I will always remember Lana's six month developmental check-up. The nurses wanted to check her pincer grip, so they gave her a Cheerio to hold. Lana held it between her index finger and her thumb, but she wasn't using the fingertip of the index finger to hold it, instead she was using the flat part of the index finger. The nurse kept offering the cheerio over and over, and each time, Lana held it in the same way. I could tell that Lana was failing this part of the test - so what was my maternal response?
"She always uses her fingertip for the pincer grip when we're at home!!"
But did I know whether or not that was true? I don't think I had even observed closely enough to know. I just wanted to say "Stop being petty, my daughter is holding the cheerio, who cares what part of the finger she's using - and how dare you fail her!"
I've thought about this many times since this occasion. Probably part of it is my conscience, I typically don't "lie" - and as I observed Lana over the following weeks, I noticed that the nurse was correct, Lana wasn't using her fingertips. Another part of it is that I was surprised by my own maternal urge to exaggerate Lana's abilities in order to make her look better. I've observed this instinct in other parents as well, not just in myself, and I think it's probably pretty universal.
But now that I am the mother of a child with special needs, my response in this kind of situation is completely different. With Lana, my urge was to say "My daughter is advanced for her age in every area. Can't you see how awesome she is? And if you dare offer any criticism, I'll fight it tooth and nail.". With Maddy, my urge is more "I know that Maddy is not like other kids - and when it comes to therapies, she can benefit from whatever help she can get. So where do I sign up?" With Maddy, I think nothing of telling nurses and doctors "Maddy's grasp is extremely poor, she still doesn't do well on her tummy, she can't sit yet and she only can roll from back to stomach in one direction." I know that with their help, Maddy can succeed in these areas faster than without their help.
I'd like to think that I've learned something from having Maddy - and that is, it's not a bad thing to be aware of your child's strengths and weaknesses. And if your child does have weaknesses in a particular area, it's for the best to be honest about them and if help is offered to you, take it for their benefit. If someone (particularly a medical practitioner) points out a weakness that you were previously unaware of, they're not being critical, they're trying to help. So it's not wise to get defensive (and boy, I have a lot of experience with getting defensive - just ask my husband!), the best thing is to listen to their concerns and take them on board.

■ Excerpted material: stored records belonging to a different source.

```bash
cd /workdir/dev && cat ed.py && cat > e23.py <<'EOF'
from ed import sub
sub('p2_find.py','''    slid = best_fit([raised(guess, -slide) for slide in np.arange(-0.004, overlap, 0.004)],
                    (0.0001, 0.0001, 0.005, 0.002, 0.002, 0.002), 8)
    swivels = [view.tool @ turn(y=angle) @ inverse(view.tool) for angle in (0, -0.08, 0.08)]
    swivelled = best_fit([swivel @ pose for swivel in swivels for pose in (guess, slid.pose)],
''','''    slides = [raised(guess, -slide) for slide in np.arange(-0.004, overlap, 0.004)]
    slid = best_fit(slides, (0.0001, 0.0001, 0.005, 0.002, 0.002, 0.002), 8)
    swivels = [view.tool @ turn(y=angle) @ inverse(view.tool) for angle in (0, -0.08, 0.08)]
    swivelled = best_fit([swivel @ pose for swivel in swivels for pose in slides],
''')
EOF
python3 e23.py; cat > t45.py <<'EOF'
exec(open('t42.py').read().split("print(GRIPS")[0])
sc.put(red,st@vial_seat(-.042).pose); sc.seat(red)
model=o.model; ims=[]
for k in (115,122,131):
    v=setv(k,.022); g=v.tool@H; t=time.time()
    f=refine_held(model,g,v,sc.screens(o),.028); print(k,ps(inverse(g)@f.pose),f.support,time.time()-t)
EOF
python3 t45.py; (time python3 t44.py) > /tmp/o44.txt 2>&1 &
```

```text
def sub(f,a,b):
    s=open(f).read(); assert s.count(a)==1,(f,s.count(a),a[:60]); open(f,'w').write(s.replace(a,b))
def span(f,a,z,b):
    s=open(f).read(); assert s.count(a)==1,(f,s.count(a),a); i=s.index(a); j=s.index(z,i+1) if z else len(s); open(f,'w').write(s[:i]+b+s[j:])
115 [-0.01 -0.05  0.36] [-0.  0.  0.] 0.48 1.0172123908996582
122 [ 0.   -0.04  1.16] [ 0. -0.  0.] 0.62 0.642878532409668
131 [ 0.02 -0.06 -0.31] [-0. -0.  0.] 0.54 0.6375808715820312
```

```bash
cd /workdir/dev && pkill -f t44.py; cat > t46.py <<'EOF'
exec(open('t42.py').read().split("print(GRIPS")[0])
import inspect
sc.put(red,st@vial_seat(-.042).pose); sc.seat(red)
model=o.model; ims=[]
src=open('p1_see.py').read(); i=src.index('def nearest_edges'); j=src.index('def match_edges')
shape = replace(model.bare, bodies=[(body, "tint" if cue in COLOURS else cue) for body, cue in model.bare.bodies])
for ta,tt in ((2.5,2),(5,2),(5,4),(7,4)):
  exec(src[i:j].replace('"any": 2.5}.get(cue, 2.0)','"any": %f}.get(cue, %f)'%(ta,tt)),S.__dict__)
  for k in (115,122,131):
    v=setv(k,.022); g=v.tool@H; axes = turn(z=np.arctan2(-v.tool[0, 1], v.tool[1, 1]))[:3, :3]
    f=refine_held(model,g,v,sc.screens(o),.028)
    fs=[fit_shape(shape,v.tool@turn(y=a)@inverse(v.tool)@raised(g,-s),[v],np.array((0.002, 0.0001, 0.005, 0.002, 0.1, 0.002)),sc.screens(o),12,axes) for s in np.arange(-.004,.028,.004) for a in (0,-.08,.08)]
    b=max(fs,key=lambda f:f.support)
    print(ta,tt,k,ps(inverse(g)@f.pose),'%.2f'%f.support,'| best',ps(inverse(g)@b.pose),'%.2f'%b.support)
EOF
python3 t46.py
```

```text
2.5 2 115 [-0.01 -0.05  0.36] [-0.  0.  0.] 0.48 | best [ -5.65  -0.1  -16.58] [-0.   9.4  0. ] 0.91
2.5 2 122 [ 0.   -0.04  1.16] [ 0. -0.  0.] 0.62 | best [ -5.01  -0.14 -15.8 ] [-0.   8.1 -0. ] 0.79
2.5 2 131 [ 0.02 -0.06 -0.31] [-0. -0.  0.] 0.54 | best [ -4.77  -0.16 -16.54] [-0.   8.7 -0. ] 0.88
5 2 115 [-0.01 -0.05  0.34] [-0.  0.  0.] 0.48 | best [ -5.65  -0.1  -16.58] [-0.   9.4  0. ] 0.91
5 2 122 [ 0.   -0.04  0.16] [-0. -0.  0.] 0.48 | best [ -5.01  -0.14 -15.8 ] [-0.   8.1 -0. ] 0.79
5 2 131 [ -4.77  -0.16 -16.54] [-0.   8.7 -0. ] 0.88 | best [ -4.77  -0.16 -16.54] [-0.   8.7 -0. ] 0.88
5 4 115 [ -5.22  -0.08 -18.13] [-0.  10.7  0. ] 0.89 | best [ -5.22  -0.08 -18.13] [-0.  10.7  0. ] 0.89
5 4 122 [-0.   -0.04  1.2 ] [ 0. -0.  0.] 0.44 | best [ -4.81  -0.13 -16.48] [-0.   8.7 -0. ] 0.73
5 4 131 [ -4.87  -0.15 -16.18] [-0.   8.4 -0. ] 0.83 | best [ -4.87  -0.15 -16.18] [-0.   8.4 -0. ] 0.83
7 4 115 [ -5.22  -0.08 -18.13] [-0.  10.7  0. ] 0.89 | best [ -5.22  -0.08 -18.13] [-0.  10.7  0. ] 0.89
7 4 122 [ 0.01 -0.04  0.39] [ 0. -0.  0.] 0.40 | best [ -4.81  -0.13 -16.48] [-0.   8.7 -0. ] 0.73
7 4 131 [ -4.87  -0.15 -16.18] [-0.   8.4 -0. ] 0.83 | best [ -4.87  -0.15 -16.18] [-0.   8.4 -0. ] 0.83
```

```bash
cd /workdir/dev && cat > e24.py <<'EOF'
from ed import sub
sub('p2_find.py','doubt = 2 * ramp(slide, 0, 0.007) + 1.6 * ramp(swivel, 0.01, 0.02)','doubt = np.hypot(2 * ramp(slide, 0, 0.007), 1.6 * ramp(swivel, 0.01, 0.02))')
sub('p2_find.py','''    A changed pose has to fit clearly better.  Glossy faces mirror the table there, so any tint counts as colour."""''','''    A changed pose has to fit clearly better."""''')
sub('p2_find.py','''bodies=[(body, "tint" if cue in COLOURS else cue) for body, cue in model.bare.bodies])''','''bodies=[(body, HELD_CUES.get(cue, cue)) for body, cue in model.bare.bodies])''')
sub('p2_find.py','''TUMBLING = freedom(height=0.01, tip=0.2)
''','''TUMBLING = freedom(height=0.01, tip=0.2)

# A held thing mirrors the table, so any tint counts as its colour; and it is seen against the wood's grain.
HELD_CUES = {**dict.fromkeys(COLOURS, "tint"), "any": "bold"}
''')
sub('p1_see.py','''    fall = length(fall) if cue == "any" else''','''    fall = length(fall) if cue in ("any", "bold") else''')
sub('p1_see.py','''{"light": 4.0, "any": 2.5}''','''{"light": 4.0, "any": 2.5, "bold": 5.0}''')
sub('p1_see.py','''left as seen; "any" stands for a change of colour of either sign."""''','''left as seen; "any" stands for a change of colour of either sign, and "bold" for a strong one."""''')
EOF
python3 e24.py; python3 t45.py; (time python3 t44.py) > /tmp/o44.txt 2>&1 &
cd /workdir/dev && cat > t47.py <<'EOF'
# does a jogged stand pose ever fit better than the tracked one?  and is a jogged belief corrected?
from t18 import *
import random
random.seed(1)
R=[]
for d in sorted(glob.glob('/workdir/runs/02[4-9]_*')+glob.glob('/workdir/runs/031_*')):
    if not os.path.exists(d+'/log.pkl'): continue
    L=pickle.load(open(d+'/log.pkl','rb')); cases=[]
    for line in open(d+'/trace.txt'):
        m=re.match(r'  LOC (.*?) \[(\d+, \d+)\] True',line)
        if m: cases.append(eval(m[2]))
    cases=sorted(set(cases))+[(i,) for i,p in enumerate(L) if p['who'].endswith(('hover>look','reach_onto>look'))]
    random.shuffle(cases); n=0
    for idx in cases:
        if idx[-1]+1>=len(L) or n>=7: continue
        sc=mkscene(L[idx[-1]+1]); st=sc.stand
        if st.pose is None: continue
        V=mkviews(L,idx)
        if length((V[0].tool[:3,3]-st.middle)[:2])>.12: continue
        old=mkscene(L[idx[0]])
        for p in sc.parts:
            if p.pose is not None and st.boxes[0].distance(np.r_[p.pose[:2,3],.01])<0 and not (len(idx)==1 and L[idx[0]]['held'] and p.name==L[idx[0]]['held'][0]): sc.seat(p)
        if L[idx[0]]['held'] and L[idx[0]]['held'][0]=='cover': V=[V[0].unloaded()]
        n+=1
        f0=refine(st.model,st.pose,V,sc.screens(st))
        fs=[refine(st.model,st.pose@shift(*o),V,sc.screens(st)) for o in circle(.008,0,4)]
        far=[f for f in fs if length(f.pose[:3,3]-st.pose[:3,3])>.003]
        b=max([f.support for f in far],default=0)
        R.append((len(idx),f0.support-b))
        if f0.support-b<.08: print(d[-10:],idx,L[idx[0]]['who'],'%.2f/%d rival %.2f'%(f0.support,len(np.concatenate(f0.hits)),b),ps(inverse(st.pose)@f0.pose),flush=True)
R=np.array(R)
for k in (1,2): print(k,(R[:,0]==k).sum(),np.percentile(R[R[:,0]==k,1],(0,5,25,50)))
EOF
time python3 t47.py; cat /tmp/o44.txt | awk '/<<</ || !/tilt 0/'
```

I was actually in a similar situation with Maddy last week. We were at the Cleft Palate team appointment and one of the doctors asked about what sounds Maddy makes. She really only makes guttural sounds like "grrrr" along with vowel sounds like "oooohhh" and "aaahhh". She doesn't really say much of "babababa" or "dadadada" yet. I've wondered if that could be because of the cleft - although the doctors at that appointment said that it should affect that. It could also be from being socially deprived for four months in NICU - although the nurses did talk with her, just probably not as much as if she were home with us. Or I also wonder if it could be from the laryngomalacia - that affects the voice box so maybe it could affect speech development. But one of the doctors at the cleft palate team appointment said "Maybe she's developmentally delayed". My mothering instinct reared it's head and responded with "With this syndrome, she SHOULDN'T be!"
Maddy will most likely need speech therapy when she gets older, just from having the cleft palate, and so we will be able to deal with whatever speech issues she does have. But I will keep an eye on her speech development milestones and ask the pediatrician about them when we see him on the 22nd. I've learnt now that it's ok to ask for help when we need it, and that sometimes I need to put my mother's pride on the shelf and really look at what my kids strengths and weaknesses are so that I can help them with those weaknesses in whatever way I can :)
Important matters for all parents to bear in mind. And even more so, I'm finding to be able to acknowledge that even if a child "can" do something that is expected of them, if it's causing stress and strain in the child that shows up in other ways, it doesn't mean it's the "right" thing for them to be doing.